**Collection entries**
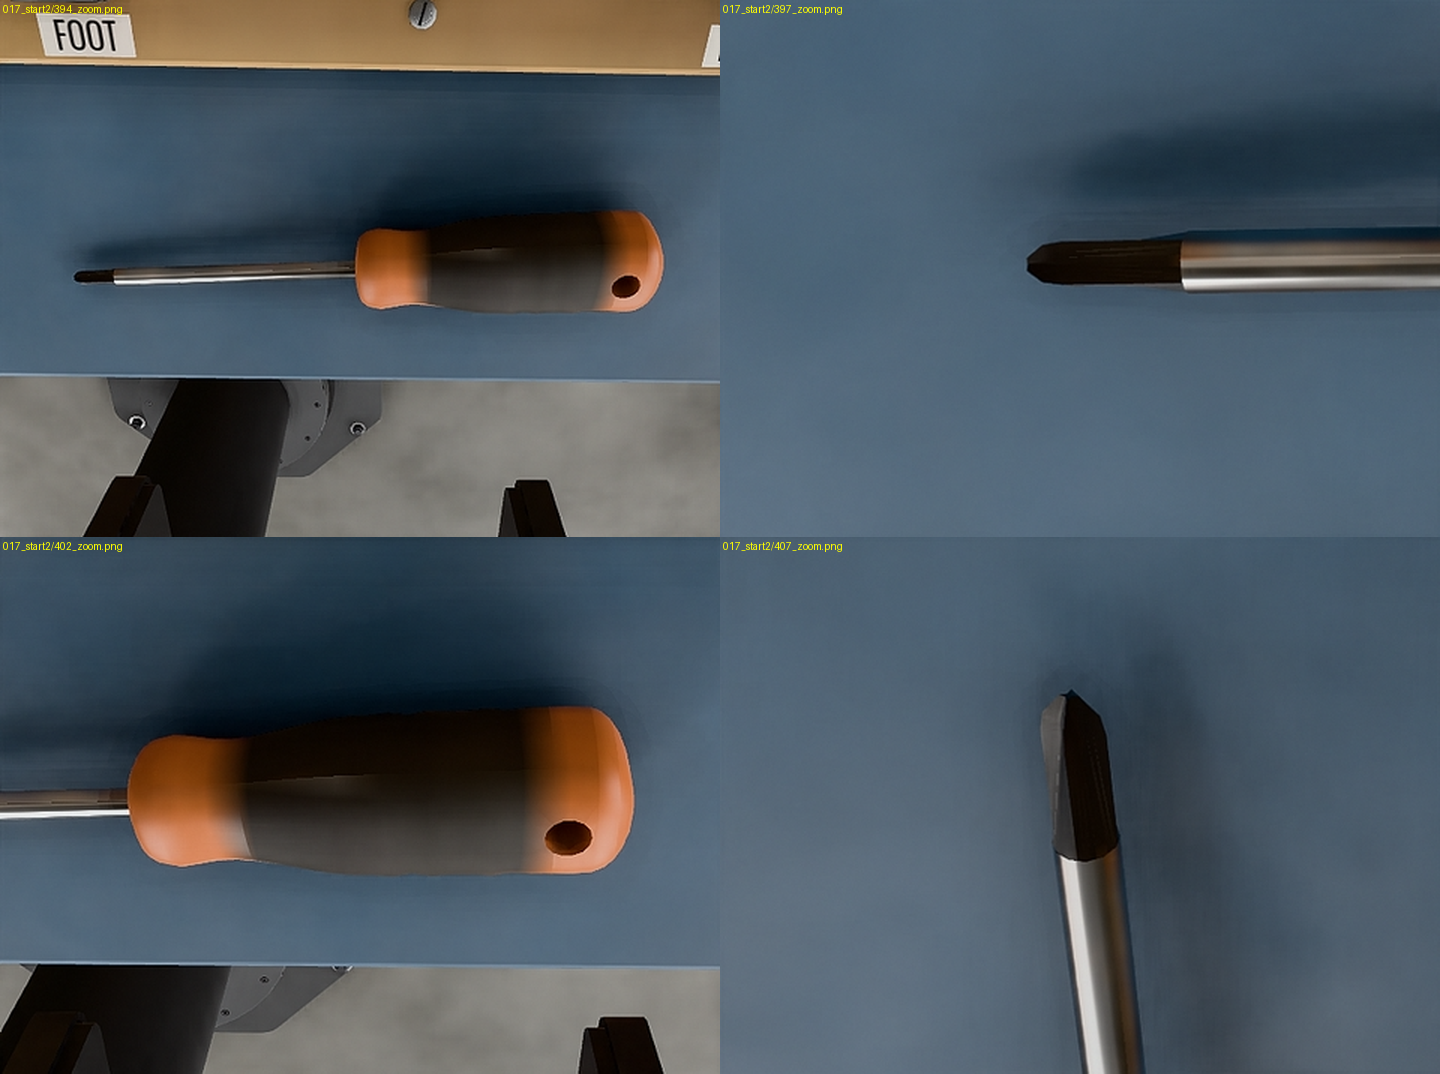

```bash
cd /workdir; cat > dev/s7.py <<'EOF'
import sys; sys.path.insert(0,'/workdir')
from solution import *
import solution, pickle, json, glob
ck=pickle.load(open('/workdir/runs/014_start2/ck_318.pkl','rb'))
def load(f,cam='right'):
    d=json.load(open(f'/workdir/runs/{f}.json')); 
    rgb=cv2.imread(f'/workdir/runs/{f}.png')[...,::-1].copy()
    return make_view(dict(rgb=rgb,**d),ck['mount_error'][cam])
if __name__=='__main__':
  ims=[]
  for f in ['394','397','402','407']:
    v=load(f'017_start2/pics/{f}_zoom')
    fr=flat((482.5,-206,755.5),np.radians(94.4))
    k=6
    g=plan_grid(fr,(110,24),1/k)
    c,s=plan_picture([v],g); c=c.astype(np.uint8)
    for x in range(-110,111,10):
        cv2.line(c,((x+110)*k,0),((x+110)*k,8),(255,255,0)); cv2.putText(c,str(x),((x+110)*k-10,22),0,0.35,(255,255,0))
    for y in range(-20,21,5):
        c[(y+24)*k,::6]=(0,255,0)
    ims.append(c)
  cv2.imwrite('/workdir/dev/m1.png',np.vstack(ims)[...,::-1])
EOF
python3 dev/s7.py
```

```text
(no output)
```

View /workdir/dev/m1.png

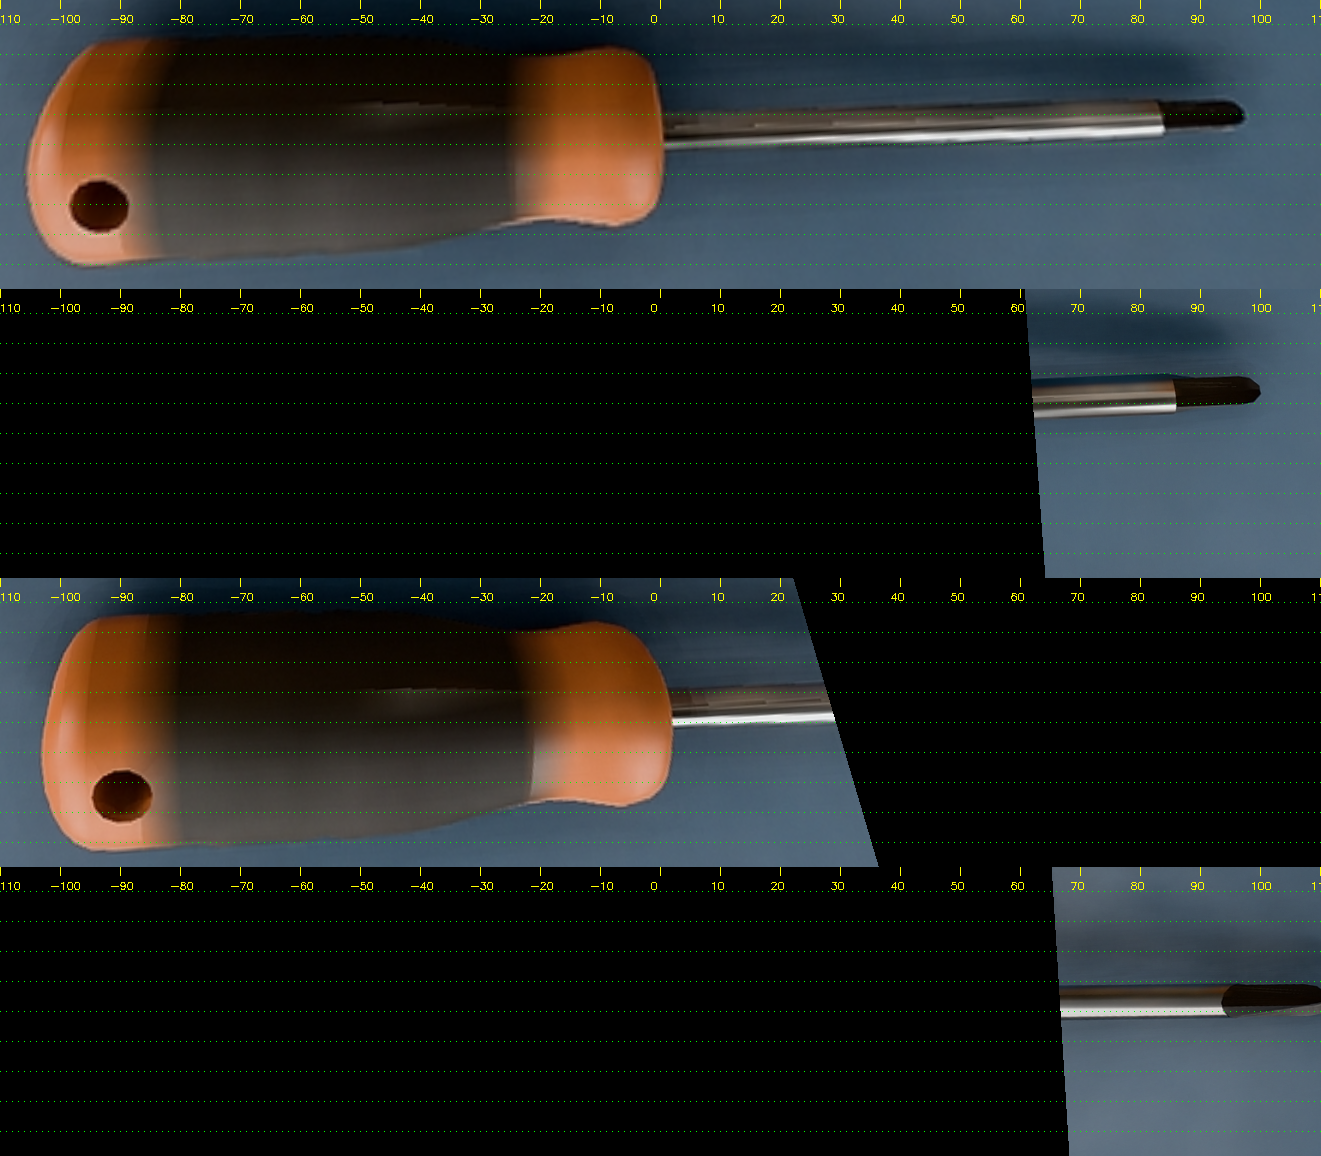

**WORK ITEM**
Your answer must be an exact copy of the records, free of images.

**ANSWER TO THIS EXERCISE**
```bash
cd /workdir; cat > dev/s7.py <<'EOF'
import sys; sys.path.insert(0,'/workdir')
from solution import *
import solution, pickle, json, glob
ck=pickle.load(open('/workdir/runs/014_start2/ck_318.pkl','rb'))
def load(f,cam='right'):
    d=json.load(open(f'/workdir/runs/{f}.json')); 
    rgb=cv2.imread(f'/workdir/runs/{f}.png')[...,::-1].copy()
    return make_view(dict(rgb=rgb,**d),ck['mount_error'][cam])
if __name__=='__main__':
  ims=[]
  for f in ['394','397','402','407']:
    v=load(f'017_start2/pics/{f}_zoom')
    fr=flat((482.5,-206,755.5),np.radians(94.4))
    k=6
    g=plan_grid(fr,(110,24),1/k)
    c,s=plan_picture([v],g); c=c.astype(np.uint8)
    for x in range(-110,111,10):
        cv2.line(c,((x+110)*k,0),((x+110)*k,8),(255,255,0)); cv2.putText(c,str(x),((x+110)*k-10,22),0,0.35,(255,255,0))
    for y in range(-20,21,5):
        c[(y+24)*k,::6]=(0,255,0)
    ims.append(c)
  cv2.imwrite('/workdir/dev/m1.png',np.vstack(ims)[...,::-1])
EOF
python3 dev/s7.py
```

```text
(no output)
```

View /workdir/dev/m1.png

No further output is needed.